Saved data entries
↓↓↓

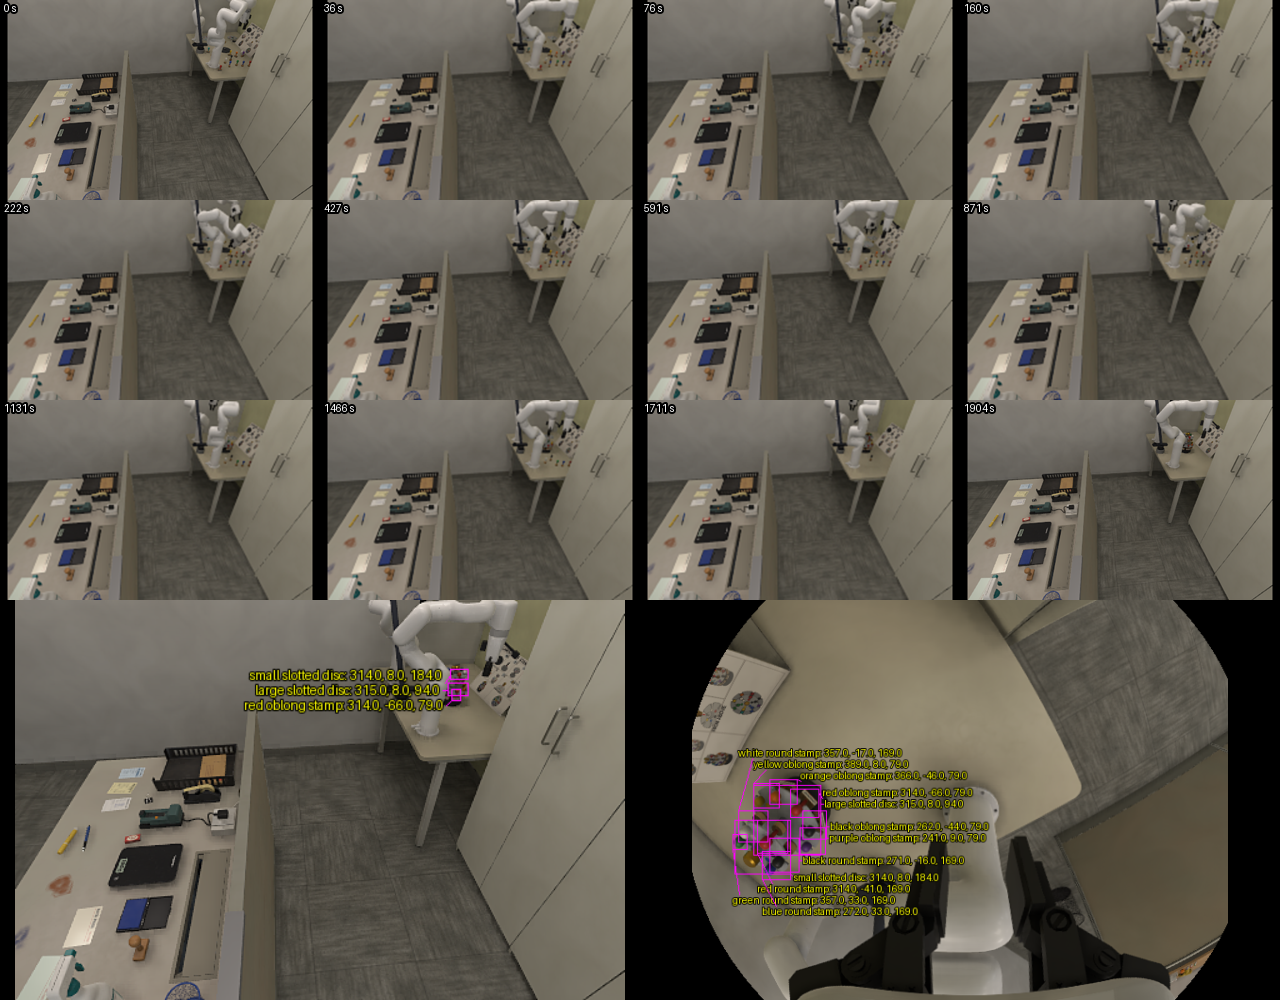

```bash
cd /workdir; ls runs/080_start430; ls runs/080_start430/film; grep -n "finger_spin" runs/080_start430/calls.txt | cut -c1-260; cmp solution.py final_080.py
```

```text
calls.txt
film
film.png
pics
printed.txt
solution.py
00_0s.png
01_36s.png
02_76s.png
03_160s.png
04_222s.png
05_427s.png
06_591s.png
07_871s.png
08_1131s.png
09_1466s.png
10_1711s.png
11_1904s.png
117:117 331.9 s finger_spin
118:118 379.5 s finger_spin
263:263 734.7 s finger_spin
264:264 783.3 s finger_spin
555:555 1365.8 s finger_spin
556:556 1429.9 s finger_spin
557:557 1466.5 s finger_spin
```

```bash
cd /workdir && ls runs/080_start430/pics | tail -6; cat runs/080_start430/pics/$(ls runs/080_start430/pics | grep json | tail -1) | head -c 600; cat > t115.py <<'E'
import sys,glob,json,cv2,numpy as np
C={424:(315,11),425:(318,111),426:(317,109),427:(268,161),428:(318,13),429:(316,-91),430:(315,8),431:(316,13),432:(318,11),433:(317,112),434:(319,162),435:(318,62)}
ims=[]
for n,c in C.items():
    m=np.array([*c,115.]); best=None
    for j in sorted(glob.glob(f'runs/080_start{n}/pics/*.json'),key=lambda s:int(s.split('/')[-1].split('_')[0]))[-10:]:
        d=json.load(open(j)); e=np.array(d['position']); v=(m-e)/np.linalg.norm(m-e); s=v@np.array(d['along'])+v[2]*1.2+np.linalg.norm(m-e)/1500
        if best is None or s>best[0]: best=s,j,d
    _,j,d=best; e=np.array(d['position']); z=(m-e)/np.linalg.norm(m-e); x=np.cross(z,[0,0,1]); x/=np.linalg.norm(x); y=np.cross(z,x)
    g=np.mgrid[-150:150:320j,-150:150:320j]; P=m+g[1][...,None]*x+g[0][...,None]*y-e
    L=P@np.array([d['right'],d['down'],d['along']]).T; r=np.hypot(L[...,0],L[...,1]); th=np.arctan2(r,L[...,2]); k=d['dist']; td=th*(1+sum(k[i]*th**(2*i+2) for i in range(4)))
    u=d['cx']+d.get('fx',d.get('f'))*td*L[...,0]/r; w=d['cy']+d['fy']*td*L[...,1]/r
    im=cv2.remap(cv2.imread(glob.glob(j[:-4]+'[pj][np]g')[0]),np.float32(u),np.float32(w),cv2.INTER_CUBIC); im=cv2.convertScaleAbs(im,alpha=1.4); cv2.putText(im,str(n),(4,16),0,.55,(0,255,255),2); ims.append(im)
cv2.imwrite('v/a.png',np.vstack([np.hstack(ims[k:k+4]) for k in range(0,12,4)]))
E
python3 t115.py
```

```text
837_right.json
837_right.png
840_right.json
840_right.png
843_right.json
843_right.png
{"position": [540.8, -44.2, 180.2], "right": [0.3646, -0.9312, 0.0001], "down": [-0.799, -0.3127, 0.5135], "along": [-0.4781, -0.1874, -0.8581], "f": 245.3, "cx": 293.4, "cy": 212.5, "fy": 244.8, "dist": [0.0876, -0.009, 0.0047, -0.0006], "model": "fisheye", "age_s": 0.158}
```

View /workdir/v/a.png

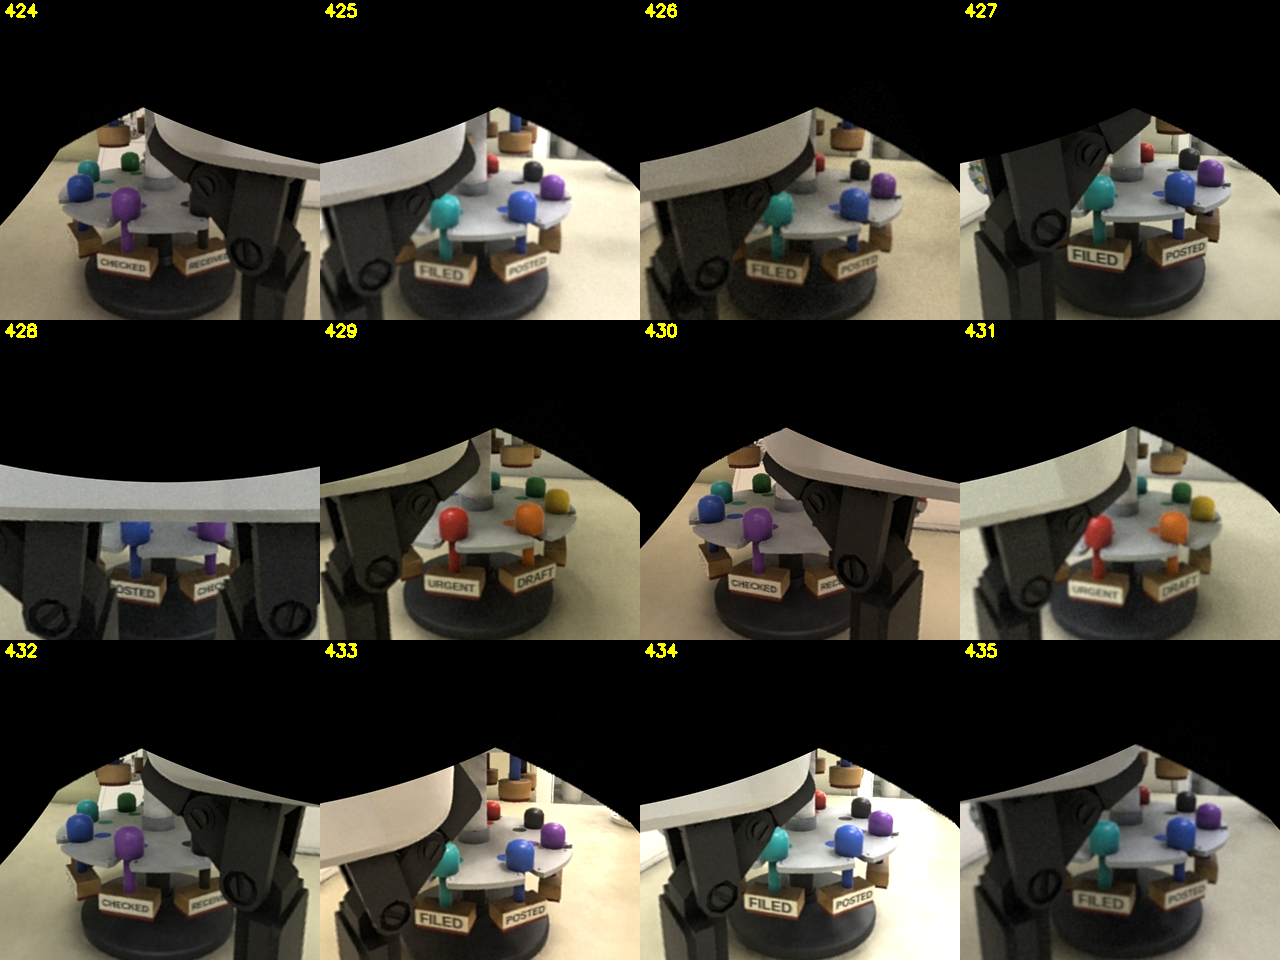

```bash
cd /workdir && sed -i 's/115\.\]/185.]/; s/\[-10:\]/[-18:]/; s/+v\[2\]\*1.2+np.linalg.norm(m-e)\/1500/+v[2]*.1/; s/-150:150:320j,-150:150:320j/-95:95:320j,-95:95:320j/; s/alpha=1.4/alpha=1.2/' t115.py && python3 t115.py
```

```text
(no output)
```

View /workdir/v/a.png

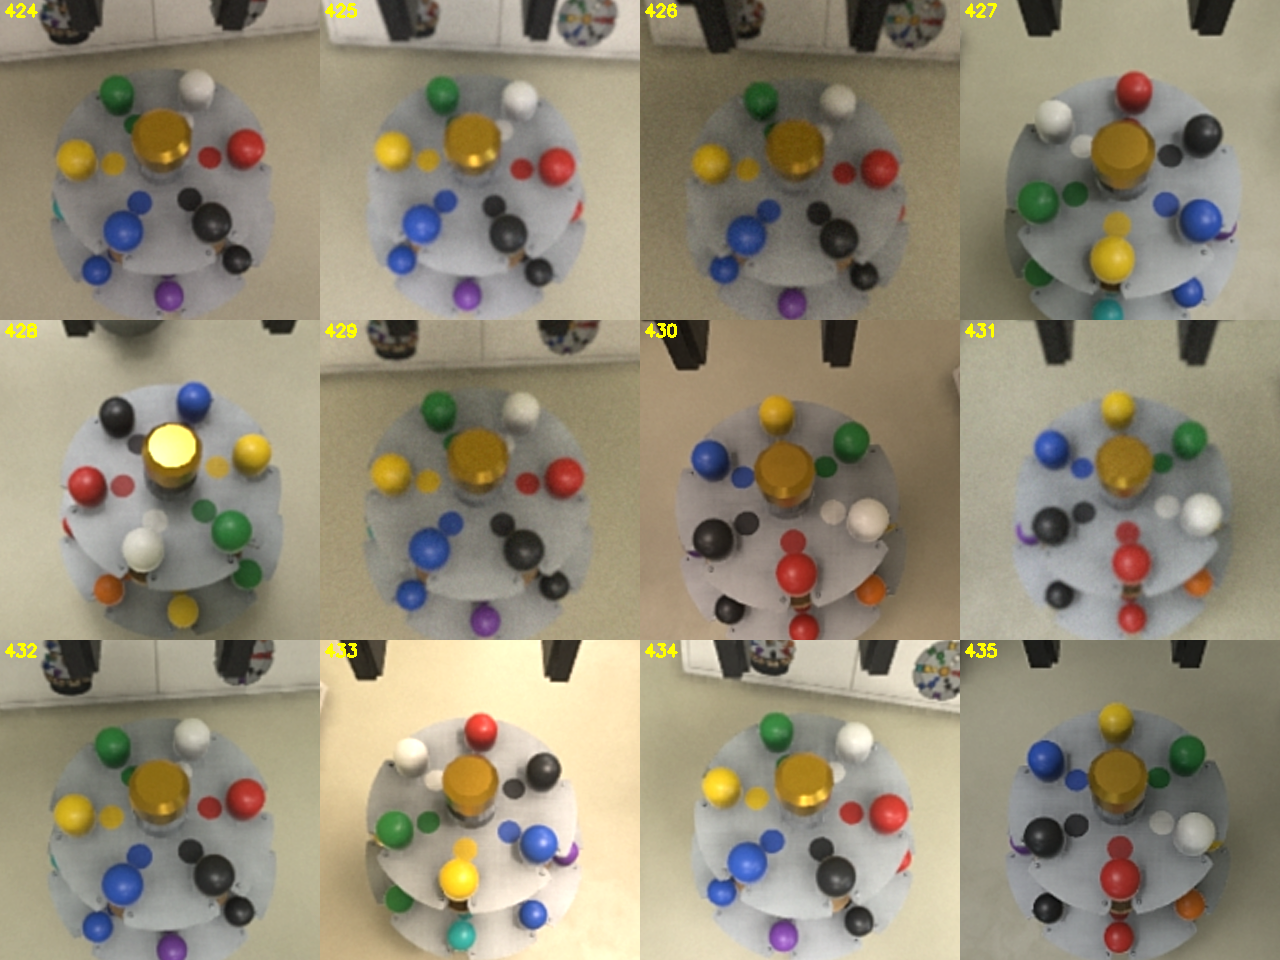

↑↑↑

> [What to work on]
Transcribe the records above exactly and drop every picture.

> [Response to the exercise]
```bash
cd /workdir; ls runs/080_start430; ls runs/080_start430/film; grep -n "finger_spin" runs/080_start430/calls.txt | cut -c1-260; cmp solution.py final_080.py
```

```text
calls.txt
film
film.png
pics
printed.txt
solution.py
00_0s.png
01_36s.png
02_76s.png
03_160s.png
04_222s.png
05_427s.png
06_591s.png
07_871s.png
08_1131s.png
09_1466s.png
10_1711s.png
11_1904s.png
117:117 331.9 s finger_spin
118:118 379.5 s finger_spin
263:263 734.7 s finger_spin
264:264 783.3 s finger_spin
555:555 1365.8 s finger_spin
556:556 1429.9 s finger_spin
557:557 1466.5 s finger_spin
```

```bash
cd /workdir && ls runs/080_start430/pics | tail -6; cat runs/080_start430/pics/$(ls runs/080_start430/pics | grep json | tail -1) | head -c 600; cat > t115.py <<'E'
import sys,glob,json,cv2,numpy as np
C={424:(315,11),425:(318,111),426:(317,109),427:(268,161),428:(318,13),429:(316,-91),430:(315,8),431:(316,13),432:(318,11),433:(317,112),434:(319,162),435:(318,62)}
ims=[]
for n,c in C.items():
    m=np.array([*c,115.]); best=None
    for j in sorted(glob.glob(f'runs/080_start{n}/pics/*.json'),key=lambda s:int(s.split('/')[-1].split('_')[0]))[-10:]:
        d=json.load(open(j)); e=np.array(d['position']); v=(m-e)/np.linalg.norm(m-e); s=v@np.array(d['along'])+v[2]*1.2+np.linalg.norm(m-e)/1500
        if best is None or s>best[0]: best=s,j,d
    _,j,d=best; e=np.array(d['position']); z=(m-e)/np.linalg.norm(m-e); x=np.cross(z,[0,0,1]); x/=np.linalg.norm(x); y=np.cross(z,x)
    g=np.mgrid[-150:150:320j,-150:150:320j]; P=m+g[1][...,None]*x+g[0][...,None]*y-e
    L=P@np.array([d['right'],d['down'],d['along']]).T; r=np.hypot(L[...,0],L[...,1]); th=np.arctan2(r,L[...,2]); k=d['dist']; td=th*(1+sum(k[i]*th**(2*i+2) for i in range(4)))
    u=d['cx']+d.get('fx',d.get('f'))*td*L[...,0]/r; w=d['cy']+d['fy']*td*L[...,1]/r
    im=cv2.remap(cv2.imread(glob.glob(j[:-4]+'[pj][np]g')[0]),np.float32(u),np.float32(w),cv2.INTER_CUBIC); im=cv2.convertScaleAbs(im,alpha=1.4); cv2.putText(im,str(n),(4,16),0,.55,(0,255,255),2); ims.append(im)
cv2.imwrite('v/a.png',np.vstack([np.hstack(ims[k:k+4]) for k in range(0,12,4)]))
E
python3 t115.py
```

```text
837_right.json
837_right.png
840_right.json
840_right.png
843_right.json
843_right.png
{"position": [540.8, -44.2, 180.2], "right": [0.3646, -0.9312, 0.0001], "down": [-0.799, -0.3127, 0.5135], "along": [-0.4781, -0.1874, -0.8581], "f": 245.3, "cx": 293.4, "cy": 212.5, "fy": 244.8, "dist": [0.0876, -0.009, 0.0047, -0.0006], "model": "fisheye", "age_s": 0.158}
```

View /workdir/v/a.png


```bash
cd /workdir && sed -i 's/115\.\]/185.]/; s/\[-10:\]/[-18:]/; s/+v\[2\]\*1.2+np.linalg.norm(m-e)\/1500/+v[2]*.1/; s/-150:150:320j,-150:150:320j/-95:95:320j,-95:95:320j/; s/alpha=1.4/alpha=1.2/' t115.py && python3 t115.py
```

```text
(no output)
```

View /workdir/v/a.png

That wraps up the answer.